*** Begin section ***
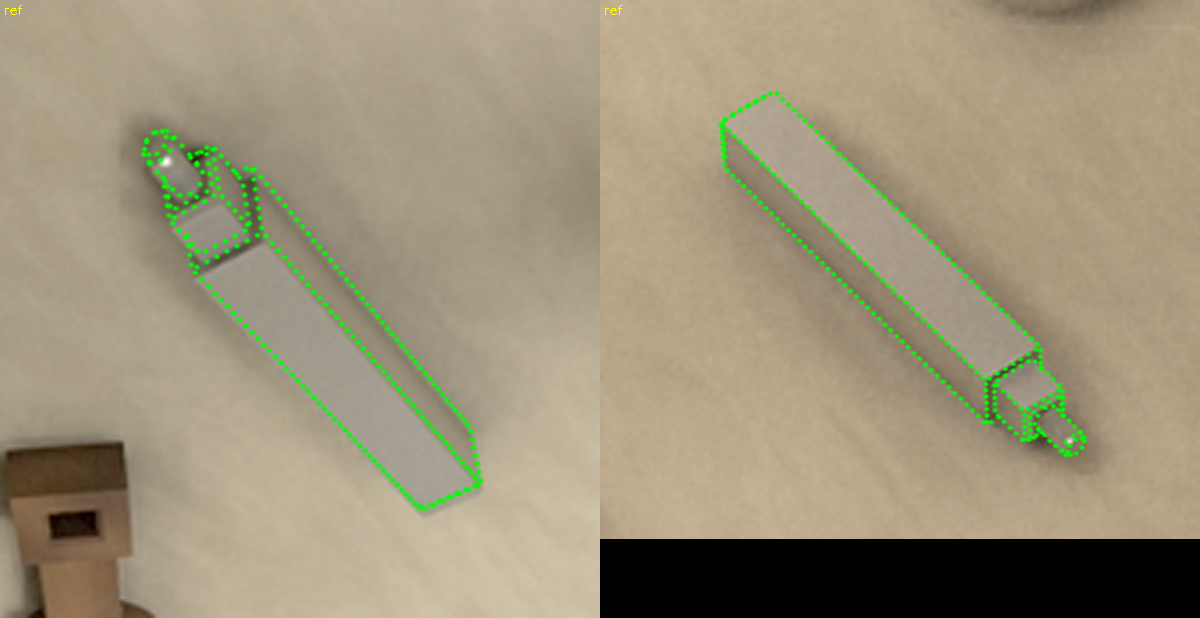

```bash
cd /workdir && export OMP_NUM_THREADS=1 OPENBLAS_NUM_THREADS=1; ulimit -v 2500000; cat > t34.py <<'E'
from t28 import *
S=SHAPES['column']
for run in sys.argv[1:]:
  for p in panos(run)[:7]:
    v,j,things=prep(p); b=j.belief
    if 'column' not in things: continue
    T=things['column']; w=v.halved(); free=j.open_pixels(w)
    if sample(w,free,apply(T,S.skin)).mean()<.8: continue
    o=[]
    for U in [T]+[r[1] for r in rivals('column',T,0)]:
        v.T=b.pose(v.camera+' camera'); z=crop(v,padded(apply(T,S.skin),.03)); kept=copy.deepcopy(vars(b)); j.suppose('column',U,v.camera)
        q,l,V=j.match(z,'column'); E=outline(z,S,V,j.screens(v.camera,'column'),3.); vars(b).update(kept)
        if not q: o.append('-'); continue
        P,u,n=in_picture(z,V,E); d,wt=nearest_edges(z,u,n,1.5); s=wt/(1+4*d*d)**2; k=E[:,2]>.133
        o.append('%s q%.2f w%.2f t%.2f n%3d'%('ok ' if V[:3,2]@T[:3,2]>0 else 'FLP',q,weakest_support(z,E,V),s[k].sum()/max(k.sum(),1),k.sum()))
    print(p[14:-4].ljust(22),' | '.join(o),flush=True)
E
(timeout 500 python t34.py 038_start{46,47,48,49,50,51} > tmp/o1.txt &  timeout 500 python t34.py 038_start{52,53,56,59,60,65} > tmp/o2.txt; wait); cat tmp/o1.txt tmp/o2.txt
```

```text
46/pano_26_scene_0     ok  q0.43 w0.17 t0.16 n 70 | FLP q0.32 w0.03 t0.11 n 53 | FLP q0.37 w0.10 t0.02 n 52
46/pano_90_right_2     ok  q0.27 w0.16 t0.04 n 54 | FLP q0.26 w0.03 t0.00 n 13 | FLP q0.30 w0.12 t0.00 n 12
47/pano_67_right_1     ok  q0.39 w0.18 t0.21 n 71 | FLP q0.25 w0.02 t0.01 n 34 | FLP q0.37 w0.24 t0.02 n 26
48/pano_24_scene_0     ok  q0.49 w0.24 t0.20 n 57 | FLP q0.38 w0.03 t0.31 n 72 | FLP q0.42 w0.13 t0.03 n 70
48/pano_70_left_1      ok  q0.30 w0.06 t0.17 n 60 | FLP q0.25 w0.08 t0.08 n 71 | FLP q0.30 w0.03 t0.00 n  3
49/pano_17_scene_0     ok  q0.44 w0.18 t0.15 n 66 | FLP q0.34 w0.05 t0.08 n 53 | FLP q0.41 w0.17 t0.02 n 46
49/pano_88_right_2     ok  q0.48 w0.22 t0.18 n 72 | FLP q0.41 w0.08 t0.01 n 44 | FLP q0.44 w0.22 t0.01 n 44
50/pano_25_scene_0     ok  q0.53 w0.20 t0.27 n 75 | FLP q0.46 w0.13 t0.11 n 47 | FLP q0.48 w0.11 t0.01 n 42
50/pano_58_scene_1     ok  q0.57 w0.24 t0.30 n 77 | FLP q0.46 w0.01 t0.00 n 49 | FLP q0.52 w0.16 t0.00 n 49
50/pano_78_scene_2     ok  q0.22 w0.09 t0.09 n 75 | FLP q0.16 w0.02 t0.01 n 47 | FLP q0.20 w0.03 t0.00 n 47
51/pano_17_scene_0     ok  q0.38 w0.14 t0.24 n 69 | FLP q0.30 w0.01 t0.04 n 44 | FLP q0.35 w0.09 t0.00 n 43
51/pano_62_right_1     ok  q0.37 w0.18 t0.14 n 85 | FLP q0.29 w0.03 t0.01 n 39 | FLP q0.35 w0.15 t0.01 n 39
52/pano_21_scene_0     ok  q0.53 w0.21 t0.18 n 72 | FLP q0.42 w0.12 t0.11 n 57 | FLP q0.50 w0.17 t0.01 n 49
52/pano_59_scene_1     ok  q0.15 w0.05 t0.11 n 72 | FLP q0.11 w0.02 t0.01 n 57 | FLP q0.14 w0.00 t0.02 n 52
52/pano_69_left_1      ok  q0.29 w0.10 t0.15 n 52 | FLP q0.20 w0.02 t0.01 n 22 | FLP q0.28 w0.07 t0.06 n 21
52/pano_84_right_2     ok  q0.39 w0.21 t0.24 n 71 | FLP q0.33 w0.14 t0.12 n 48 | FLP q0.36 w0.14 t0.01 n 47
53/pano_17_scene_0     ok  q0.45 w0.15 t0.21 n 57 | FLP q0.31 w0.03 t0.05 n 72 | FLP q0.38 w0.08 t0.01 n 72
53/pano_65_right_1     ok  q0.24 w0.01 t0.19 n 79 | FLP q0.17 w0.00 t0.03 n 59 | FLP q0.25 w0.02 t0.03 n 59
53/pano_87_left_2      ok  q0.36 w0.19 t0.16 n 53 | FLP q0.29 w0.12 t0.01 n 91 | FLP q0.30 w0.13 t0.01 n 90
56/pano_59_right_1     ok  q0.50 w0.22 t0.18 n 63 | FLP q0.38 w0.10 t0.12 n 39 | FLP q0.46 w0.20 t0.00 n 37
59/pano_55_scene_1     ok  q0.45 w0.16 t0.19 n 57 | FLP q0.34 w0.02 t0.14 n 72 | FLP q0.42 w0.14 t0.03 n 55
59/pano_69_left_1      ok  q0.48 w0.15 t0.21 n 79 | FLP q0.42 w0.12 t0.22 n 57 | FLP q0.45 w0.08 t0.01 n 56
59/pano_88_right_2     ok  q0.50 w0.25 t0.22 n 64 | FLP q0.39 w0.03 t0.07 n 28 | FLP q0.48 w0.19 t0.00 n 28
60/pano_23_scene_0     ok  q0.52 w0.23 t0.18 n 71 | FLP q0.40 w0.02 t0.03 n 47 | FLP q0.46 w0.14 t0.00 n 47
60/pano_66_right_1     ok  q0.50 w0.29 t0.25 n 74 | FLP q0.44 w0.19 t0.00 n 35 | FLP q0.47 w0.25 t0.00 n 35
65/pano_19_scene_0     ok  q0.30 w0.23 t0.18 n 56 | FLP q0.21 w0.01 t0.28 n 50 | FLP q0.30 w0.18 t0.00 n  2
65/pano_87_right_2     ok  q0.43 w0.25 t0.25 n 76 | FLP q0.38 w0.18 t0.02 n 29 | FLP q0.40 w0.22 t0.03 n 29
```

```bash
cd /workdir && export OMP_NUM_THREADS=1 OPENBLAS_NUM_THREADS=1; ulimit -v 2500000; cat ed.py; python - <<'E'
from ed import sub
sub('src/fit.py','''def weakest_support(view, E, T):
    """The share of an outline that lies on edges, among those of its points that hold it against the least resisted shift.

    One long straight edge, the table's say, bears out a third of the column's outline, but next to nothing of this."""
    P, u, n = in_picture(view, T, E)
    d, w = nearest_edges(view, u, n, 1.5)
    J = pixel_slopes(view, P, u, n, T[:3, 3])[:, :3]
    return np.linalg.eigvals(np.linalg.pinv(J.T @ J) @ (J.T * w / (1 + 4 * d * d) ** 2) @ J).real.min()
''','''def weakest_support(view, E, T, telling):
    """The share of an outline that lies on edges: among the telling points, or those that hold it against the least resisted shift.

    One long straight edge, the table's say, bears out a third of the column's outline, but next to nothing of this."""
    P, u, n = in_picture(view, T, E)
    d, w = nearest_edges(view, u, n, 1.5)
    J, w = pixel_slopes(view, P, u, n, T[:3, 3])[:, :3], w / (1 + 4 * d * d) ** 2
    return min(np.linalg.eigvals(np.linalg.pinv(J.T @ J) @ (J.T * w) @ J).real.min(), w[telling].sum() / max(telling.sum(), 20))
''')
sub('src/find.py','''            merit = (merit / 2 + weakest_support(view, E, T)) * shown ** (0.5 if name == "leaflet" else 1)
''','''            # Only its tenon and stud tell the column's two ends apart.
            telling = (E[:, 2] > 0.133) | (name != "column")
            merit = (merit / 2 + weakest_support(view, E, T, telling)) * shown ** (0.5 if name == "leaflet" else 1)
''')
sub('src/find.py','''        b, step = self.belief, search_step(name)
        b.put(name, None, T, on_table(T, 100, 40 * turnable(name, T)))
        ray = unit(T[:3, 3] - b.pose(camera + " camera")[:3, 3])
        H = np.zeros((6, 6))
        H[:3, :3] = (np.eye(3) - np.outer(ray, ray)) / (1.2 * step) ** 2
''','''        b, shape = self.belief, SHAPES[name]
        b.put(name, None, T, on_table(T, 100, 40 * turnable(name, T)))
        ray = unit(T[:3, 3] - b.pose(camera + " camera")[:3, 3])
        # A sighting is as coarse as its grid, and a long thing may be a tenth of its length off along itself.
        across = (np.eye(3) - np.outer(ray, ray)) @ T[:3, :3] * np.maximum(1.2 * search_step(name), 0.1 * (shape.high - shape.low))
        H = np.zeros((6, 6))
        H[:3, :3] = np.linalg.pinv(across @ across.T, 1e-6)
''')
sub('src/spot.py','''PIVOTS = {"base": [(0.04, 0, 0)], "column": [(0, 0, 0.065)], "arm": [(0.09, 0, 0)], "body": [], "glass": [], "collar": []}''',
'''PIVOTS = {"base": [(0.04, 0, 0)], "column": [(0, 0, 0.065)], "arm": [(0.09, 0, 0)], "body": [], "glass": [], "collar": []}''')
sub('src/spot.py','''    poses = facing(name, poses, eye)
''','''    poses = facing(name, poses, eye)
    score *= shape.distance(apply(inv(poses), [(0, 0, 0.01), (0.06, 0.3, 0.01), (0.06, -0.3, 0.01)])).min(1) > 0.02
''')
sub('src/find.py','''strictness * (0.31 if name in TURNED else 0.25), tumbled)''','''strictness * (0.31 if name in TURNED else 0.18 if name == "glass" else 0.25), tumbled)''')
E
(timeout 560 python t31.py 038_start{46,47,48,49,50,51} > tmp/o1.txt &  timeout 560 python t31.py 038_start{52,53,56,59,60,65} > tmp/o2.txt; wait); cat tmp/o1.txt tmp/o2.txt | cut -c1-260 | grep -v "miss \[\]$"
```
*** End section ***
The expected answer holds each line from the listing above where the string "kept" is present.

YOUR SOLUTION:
        v.T=b.pose(v.camera+' camera'); z=crop(v,padded(apply(T,S.skin),.03)); kept=copy.deepcopy(vars(b)); j.suppose('column',U,v.camera)
        q,l,V=j.match(z,'column'); E=outline(z,S,V,j.screens(v.camera,'column'),3.); vars(b).update(kept)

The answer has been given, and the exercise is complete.